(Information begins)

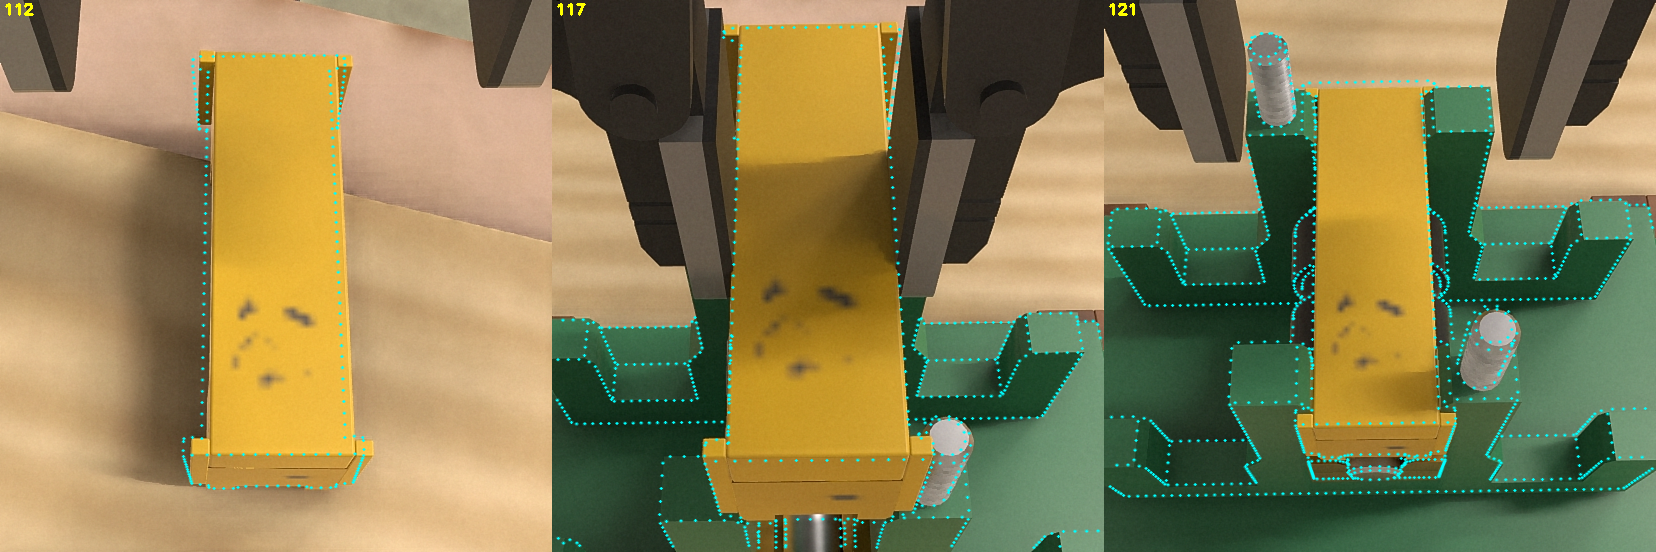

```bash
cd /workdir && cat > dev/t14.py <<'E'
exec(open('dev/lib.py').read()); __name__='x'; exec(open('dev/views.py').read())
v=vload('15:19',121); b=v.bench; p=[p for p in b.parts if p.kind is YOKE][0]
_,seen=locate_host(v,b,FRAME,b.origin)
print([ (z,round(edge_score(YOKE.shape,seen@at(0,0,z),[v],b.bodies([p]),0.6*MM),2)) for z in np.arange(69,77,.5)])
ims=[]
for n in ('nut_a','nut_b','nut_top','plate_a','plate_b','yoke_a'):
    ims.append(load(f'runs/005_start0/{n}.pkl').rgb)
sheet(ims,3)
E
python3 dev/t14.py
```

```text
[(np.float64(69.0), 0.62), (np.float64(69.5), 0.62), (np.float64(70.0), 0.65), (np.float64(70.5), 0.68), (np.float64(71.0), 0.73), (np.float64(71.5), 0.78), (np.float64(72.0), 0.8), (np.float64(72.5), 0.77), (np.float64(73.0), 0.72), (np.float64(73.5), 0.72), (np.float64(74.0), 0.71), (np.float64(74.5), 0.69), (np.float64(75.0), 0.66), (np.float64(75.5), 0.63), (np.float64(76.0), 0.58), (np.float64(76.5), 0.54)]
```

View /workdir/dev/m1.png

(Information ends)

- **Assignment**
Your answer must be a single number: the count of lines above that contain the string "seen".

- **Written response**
2